Developed by Gene Berg and Bob Dixon in 1972
Why a counterweight crankshaft? The VW air-cooled engine is designed for low RPM, low power output and high mileage use. When used that way it gives many years of trouble free service with little or no wear. However, the higher the RPM, power, or the quicker the acceleration, the more the centrifugal force bends the crank at the center main. This bending force occurs because the two center rod journals are on the same side, putting all the weighted forces on one side of the crankshaft. This pounds out the case at the center main saddle, plus makes the pulley and flywheel run out, often damaging the case at the pulley end. It also puts the rod into an acute angle, one of the things which drives wrist pin keepers out of the piston. If this bending gets too bad it can cause rod breakage or even the loss of a flywheel. Berg counterweights balance this effect so the crank not only stays straight, it also rotates on a film of oil, as it should.
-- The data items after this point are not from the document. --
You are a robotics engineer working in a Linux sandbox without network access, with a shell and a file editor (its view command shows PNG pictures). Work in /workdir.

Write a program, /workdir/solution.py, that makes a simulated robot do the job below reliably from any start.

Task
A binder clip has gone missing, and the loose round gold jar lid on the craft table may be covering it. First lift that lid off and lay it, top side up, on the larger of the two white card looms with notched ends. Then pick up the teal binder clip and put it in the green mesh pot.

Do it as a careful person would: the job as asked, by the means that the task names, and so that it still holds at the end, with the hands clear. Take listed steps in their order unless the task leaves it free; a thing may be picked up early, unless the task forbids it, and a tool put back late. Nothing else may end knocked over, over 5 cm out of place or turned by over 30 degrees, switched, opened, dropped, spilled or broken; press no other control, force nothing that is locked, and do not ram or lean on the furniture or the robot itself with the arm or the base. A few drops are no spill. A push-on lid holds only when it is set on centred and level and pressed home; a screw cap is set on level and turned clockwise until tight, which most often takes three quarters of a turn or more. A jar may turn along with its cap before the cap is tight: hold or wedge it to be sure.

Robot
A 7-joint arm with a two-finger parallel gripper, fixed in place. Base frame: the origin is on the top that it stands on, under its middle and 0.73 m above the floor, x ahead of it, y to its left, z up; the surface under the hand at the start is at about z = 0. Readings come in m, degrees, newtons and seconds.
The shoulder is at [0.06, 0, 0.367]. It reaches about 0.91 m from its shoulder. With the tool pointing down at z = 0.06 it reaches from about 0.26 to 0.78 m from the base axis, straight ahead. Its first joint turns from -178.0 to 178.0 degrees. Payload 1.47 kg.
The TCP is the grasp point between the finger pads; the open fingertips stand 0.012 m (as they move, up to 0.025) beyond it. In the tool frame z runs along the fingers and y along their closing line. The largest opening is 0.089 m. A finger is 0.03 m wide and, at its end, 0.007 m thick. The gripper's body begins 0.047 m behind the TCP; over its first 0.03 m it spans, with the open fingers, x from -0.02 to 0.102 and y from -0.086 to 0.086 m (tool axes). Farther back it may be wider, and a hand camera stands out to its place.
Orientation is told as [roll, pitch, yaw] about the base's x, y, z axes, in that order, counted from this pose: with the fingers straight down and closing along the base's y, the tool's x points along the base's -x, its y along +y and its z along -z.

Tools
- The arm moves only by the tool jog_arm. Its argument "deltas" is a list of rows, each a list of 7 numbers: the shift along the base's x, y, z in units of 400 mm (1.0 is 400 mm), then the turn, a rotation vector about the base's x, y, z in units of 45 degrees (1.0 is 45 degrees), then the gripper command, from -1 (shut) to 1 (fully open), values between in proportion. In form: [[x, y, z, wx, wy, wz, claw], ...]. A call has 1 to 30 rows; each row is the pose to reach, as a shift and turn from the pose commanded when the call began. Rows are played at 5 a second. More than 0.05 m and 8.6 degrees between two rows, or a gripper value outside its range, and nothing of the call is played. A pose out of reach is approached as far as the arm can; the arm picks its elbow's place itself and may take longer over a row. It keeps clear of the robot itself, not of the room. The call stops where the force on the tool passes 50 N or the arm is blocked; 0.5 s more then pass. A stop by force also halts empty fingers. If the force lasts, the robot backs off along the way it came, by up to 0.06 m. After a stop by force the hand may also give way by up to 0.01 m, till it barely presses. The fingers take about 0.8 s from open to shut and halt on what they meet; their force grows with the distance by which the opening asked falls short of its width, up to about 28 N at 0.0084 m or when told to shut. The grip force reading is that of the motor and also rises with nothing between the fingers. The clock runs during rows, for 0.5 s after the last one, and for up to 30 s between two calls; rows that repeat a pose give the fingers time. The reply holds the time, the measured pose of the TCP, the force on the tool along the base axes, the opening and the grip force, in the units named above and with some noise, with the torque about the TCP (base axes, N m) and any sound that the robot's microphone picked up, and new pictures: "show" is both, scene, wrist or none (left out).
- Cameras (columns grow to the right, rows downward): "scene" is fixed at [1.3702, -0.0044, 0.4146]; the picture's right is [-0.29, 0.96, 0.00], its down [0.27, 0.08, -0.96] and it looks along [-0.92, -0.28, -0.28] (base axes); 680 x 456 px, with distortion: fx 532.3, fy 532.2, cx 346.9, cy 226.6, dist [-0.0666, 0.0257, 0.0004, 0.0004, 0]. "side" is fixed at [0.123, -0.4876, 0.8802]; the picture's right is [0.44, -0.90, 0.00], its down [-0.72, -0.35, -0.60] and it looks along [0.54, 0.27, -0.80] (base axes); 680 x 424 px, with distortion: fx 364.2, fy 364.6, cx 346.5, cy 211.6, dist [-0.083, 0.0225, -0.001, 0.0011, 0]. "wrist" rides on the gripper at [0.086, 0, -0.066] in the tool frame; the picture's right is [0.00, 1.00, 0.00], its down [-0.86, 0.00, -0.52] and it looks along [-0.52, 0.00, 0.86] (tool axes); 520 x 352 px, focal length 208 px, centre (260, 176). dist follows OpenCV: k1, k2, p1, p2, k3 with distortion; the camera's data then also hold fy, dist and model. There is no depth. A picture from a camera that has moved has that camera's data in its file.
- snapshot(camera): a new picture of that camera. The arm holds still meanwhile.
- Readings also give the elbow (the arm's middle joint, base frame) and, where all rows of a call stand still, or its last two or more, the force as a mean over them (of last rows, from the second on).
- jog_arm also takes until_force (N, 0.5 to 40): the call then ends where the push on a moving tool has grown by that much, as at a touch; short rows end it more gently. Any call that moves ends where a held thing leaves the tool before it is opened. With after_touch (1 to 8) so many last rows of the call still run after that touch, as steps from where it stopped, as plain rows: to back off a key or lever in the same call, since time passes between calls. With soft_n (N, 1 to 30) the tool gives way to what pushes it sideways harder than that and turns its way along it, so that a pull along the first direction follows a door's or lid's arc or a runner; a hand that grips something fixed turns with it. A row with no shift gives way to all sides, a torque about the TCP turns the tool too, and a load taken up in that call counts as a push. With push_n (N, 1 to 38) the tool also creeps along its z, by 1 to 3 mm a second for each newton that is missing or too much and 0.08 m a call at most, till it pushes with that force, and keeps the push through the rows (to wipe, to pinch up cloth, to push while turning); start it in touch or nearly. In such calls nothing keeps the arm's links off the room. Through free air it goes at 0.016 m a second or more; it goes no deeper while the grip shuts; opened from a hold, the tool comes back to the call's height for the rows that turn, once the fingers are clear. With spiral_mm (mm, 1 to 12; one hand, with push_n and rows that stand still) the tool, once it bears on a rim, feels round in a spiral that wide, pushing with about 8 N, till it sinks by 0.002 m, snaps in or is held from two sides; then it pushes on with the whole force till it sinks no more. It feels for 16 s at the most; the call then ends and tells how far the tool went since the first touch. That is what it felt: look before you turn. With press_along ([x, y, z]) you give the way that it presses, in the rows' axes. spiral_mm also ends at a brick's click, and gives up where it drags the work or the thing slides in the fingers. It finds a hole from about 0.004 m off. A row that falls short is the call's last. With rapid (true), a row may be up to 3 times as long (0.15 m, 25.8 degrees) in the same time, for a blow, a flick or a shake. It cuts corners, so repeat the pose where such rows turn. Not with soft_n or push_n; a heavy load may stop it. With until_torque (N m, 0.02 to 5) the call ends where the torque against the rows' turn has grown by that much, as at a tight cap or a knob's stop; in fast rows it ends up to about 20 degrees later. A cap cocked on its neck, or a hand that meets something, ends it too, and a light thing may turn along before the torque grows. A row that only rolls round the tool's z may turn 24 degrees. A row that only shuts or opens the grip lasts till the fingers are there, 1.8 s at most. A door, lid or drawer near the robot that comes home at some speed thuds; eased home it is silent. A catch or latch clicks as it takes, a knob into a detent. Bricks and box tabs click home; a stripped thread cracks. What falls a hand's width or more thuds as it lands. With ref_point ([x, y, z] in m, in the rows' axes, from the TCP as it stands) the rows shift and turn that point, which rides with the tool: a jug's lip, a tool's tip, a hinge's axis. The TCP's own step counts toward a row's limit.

Crankshaft strength is also increased with the addition of the counterweight. This provides longer case, rod, piston, cylinder, and bearing life.
Through years of testing and development we developed exclusive techniques, material, and welding rod to install counterweights without any distortion, bending or inherent stress to the crankshaft. This exclusive Gene Berg counterweighting process provides us with the ability to add counterweights to a brand new crankshaft without any distortion or bending. We only use good used genuine VW cranks that have never had a burned journal, been bent, or have any damage. Our process includes properly adding the counterweights, machining the crankshaft with the proper angles for the latest case, and glass beading the entire crankshaft. We then check all four-rod journals for stroke and index, averaging the journals so that we regrind it to the same stroke and index on all four journals. This requires almost three times the grinding time as compared to simply regrinding the crank by following the out of stroke and index on each individual journal as our competitors do.
Next, we grind the mains on all four journals without removing the crank from the grinder. We do not follow the wear on the journal, we properly dial the crankshaft in at both ends so your timing gears, pulley, and flywheel run concentric, again taking almost twice as long to do. Most grinders do not have extra pre-set dial indicators (the cost is over $1000 each) for every size they grind as we do. They remove the crankshaft after the three big mains are done. After all, cranks are done on the three big mains, remember we use the 411 center diameter which means two gauges to do the big three, then they put the crank back in and redial it to as close as possible (they can never get it 100% correct again) and grind the #4 main. Some shops do not even redial the crank in when grinding #4. Further, other shops dial the main journals in and not the gear, pulley, and flywheel areas as it is far faster to simply grind the journal following the wear rather than having an interrupted grind to correct the crank back to a completely straight line.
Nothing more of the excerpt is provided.